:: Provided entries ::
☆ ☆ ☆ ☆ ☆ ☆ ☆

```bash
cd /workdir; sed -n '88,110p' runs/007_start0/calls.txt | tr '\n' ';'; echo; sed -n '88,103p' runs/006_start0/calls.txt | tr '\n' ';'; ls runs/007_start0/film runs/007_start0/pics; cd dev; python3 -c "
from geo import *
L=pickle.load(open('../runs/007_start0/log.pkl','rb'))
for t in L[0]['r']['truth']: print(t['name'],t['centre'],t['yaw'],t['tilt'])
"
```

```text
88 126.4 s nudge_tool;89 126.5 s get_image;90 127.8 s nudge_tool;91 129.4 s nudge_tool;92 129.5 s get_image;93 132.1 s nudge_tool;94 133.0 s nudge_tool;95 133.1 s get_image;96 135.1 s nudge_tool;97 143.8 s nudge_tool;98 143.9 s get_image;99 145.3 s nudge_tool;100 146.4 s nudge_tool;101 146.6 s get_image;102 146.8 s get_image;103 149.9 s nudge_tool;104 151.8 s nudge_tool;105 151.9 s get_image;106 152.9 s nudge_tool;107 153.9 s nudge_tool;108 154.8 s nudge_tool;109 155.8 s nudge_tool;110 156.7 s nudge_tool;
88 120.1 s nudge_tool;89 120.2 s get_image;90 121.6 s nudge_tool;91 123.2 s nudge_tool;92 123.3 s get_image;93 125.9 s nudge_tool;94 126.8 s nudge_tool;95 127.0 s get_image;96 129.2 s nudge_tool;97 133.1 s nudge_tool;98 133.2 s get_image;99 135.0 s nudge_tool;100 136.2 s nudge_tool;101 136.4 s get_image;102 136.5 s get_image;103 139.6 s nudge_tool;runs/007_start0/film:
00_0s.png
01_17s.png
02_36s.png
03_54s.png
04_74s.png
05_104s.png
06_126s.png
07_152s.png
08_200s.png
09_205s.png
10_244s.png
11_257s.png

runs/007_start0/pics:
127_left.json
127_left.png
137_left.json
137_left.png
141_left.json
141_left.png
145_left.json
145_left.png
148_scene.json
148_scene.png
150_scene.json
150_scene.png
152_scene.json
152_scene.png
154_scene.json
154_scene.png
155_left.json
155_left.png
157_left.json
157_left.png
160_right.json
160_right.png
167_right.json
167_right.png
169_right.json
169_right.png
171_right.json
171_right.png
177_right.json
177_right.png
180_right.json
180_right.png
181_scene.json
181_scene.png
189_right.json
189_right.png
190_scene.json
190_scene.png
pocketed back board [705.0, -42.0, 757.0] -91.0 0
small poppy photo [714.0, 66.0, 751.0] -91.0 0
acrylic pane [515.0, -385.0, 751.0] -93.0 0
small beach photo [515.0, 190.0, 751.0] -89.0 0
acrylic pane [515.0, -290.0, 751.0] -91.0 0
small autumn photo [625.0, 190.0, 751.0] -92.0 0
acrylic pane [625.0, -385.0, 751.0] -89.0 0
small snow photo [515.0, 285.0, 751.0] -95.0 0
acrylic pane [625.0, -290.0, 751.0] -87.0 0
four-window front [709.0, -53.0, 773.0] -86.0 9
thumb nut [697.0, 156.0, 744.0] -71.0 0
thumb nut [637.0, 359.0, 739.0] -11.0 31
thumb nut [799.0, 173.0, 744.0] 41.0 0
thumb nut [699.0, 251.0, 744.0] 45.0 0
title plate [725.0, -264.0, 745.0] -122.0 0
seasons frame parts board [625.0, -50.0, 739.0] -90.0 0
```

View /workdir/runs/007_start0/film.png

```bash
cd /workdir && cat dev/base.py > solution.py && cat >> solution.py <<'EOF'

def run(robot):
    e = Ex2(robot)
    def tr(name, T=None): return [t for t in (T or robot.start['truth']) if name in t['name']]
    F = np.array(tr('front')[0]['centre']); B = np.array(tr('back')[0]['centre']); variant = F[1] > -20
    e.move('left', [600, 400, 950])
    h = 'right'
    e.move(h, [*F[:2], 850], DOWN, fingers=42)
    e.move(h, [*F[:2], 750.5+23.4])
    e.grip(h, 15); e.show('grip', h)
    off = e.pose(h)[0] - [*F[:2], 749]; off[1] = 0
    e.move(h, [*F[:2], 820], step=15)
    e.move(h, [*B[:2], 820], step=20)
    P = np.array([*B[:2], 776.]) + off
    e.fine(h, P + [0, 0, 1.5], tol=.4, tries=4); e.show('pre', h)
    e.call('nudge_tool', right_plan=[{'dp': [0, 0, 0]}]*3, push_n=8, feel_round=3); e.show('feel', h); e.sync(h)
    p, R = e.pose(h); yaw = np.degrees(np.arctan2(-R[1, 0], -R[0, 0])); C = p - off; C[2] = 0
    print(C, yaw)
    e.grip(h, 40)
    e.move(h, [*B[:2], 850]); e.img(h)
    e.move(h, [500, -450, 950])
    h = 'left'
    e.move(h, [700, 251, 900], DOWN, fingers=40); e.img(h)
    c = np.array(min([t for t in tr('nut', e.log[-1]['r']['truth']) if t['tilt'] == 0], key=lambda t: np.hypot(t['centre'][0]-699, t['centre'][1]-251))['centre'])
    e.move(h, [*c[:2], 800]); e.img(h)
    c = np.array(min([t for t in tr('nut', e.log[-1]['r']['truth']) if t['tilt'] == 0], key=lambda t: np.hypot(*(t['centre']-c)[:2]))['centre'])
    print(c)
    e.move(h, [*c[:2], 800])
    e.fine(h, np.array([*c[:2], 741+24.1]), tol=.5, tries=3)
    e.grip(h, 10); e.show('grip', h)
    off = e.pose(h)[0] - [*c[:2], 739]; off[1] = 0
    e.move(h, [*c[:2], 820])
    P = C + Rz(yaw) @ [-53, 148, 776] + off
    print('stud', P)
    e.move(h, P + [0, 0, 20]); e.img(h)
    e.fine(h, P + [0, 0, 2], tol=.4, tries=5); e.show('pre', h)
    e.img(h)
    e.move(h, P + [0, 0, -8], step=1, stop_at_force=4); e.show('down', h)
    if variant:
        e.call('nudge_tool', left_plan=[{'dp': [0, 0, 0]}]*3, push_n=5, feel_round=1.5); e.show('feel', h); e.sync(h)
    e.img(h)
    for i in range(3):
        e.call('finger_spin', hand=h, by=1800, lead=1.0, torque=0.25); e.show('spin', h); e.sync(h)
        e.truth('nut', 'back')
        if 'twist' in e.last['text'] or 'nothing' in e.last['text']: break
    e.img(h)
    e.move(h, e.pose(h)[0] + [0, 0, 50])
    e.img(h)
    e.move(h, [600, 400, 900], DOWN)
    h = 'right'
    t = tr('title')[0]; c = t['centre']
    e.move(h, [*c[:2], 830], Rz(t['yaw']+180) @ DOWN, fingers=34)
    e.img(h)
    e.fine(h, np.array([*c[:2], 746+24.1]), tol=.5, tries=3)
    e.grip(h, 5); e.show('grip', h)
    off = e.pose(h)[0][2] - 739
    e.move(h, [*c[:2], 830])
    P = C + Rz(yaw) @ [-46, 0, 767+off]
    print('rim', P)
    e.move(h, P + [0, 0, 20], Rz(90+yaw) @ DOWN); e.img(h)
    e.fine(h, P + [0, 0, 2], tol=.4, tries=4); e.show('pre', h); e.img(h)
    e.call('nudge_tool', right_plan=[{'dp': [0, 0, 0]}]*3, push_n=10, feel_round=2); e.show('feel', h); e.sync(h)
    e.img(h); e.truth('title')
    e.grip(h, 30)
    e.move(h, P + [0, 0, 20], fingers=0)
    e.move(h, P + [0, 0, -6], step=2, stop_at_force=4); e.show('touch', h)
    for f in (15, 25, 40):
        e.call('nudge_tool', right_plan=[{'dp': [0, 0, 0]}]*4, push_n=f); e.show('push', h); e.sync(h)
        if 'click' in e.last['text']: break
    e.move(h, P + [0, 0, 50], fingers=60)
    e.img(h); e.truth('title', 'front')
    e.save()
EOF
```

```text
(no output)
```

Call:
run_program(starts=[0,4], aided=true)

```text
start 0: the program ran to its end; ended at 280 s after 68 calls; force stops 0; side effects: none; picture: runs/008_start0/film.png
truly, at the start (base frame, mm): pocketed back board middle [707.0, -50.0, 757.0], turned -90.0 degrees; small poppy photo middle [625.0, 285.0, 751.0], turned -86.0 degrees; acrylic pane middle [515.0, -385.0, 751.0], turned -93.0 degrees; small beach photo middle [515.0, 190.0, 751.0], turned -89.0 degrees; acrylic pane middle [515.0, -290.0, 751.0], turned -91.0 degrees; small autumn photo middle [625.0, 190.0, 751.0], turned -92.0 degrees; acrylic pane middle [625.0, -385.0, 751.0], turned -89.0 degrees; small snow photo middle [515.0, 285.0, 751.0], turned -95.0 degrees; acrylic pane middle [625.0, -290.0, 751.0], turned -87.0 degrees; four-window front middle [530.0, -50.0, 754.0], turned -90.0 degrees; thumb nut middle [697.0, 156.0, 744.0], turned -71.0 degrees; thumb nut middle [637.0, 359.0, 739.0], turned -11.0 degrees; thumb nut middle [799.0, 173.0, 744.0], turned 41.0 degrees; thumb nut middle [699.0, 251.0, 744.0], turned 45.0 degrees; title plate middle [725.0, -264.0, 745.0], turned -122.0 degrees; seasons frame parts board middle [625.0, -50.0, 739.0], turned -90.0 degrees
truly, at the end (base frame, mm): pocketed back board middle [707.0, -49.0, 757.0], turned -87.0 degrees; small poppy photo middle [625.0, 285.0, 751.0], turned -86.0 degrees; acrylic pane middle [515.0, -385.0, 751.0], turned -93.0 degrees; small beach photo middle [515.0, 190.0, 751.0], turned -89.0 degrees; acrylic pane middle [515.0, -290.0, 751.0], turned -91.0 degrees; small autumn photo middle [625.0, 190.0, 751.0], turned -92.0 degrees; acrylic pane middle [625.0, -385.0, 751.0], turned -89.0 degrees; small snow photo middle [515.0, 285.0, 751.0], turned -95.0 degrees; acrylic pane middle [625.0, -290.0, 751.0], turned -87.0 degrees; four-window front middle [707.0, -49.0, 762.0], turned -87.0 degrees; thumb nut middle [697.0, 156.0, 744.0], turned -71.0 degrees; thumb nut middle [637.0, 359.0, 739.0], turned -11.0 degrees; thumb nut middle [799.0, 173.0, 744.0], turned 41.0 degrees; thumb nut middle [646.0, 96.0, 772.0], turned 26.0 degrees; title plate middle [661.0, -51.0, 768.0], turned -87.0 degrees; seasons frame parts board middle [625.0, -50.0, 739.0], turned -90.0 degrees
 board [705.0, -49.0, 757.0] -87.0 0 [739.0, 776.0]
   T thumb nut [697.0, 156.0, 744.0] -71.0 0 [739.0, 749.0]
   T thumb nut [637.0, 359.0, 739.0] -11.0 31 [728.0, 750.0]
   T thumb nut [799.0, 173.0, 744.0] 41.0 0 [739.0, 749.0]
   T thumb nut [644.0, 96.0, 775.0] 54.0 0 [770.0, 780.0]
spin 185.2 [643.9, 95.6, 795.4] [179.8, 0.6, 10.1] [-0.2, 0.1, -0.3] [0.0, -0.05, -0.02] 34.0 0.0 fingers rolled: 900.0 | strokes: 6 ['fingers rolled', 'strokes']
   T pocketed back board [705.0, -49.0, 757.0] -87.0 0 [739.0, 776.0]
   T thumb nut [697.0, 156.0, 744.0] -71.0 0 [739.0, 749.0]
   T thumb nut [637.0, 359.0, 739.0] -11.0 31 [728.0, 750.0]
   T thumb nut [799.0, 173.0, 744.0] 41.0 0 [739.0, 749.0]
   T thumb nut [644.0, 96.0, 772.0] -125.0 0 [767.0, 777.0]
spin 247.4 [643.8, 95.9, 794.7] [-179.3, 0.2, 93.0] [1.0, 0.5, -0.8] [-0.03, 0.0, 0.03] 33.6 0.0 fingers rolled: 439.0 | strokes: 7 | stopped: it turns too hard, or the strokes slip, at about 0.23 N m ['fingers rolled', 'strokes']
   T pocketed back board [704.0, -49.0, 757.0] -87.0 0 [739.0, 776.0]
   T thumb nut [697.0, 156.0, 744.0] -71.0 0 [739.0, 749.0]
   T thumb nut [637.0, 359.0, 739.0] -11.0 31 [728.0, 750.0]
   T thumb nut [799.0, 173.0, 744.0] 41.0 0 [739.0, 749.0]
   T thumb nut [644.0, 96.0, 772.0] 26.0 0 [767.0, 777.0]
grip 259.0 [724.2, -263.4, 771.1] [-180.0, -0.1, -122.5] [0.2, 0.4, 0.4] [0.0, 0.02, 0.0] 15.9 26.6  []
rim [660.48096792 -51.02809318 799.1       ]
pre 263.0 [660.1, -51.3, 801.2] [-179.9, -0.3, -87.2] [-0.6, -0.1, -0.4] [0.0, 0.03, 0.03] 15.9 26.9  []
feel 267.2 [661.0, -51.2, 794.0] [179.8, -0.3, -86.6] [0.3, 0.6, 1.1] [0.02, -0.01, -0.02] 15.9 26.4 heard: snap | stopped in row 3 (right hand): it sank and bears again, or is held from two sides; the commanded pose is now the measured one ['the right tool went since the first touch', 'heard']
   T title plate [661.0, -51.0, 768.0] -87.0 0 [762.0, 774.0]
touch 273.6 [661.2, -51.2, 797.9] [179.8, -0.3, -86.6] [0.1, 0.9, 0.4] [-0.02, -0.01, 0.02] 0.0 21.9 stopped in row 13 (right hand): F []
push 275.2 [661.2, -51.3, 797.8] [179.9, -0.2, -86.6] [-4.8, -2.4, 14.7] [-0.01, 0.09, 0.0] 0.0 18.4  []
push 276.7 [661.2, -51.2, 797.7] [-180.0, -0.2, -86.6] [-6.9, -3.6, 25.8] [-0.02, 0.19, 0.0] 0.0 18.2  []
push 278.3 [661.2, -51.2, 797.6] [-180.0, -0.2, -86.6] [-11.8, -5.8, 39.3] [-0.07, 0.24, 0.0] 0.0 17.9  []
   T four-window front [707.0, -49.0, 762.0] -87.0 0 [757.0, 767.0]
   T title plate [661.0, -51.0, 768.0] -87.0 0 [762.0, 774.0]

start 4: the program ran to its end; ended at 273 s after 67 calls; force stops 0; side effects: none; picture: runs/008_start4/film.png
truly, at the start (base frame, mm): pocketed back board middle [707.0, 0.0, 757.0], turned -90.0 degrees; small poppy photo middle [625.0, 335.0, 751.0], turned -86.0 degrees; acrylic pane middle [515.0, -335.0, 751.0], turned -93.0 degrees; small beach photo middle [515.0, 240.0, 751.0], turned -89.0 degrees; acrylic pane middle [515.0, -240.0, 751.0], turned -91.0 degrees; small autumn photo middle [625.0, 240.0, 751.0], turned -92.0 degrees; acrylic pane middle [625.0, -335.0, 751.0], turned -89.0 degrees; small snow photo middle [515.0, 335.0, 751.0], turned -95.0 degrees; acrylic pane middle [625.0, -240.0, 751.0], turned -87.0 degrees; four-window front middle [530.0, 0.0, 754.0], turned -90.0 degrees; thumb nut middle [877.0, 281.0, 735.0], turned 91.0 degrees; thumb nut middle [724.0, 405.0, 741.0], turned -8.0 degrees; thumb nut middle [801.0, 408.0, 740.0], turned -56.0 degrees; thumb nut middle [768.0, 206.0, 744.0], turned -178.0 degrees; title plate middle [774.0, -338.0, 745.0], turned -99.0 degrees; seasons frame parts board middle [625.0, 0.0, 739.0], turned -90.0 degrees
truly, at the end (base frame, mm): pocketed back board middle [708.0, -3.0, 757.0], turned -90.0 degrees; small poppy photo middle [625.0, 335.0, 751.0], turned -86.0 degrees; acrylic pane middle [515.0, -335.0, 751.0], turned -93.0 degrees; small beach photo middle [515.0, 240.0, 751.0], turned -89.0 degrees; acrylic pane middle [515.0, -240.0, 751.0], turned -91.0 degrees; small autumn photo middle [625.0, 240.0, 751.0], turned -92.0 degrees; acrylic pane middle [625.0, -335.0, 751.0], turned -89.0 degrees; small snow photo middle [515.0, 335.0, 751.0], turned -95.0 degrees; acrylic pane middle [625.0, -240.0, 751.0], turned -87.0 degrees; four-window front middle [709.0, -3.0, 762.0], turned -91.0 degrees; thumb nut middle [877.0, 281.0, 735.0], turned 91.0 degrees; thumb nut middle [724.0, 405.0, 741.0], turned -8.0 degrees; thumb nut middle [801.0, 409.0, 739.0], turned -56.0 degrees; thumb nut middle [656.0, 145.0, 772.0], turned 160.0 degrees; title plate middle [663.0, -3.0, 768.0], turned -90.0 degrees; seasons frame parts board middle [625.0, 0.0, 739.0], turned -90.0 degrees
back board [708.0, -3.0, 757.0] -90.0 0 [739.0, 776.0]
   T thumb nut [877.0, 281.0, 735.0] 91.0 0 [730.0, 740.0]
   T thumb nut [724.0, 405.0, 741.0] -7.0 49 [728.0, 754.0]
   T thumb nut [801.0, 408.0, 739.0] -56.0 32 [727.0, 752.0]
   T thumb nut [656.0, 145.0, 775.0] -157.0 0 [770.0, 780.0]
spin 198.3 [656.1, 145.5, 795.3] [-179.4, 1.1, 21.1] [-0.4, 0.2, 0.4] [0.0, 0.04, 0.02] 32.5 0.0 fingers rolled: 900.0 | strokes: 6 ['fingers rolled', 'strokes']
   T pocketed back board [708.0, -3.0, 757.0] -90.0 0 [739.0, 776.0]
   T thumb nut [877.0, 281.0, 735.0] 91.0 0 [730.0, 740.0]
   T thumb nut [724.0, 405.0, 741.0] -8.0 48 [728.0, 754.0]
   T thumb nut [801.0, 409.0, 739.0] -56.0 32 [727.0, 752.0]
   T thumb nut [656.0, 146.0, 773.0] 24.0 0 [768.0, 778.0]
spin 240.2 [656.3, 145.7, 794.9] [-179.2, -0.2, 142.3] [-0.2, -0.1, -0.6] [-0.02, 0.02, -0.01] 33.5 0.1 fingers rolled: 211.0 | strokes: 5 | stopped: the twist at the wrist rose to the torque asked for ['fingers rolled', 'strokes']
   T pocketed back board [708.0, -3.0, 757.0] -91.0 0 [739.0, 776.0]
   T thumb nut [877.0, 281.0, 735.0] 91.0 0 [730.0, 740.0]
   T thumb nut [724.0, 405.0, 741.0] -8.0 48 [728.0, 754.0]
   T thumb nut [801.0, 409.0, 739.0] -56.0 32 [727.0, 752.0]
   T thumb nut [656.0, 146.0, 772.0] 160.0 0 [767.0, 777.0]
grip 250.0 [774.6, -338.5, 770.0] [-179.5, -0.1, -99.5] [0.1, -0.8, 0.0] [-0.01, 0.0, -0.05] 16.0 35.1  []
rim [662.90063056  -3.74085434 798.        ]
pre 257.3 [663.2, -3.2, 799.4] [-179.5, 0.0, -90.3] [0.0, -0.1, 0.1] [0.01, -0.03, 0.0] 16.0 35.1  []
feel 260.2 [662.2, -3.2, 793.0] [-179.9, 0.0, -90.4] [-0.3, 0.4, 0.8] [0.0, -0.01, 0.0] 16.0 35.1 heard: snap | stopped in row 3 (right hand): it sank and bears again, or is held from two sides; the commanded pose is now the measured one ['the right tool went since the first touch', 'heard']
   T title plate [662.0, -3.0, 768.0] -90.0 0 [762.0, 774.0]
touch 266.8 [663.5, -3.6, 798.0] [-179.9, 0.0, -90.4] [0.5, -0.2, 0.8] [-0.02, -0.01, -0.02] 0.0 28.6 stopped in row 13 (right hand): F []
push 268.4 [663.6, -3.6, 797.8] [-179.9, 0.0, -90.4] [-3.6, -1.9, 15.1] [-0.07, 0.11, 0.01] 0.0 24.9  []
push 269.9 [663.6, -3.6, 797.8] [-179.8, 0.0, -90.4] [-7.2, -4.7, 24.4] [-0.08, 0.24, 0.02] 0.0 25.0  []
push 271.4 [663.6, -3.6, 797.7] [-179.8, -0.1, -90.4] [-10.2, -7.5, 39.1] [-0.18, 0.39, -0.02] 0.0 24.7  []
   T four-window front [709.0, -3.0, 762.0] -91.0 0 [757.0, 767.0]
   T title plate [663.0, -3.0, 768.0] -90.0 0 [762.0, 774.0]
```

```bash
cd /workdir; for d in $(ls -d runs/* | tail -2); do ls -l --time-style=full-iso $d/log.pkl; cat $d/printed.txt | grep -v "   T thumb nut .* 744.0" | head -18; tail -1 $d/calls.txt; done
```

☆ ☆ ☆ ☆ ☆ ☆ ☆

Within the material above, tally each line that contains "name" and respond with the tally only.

2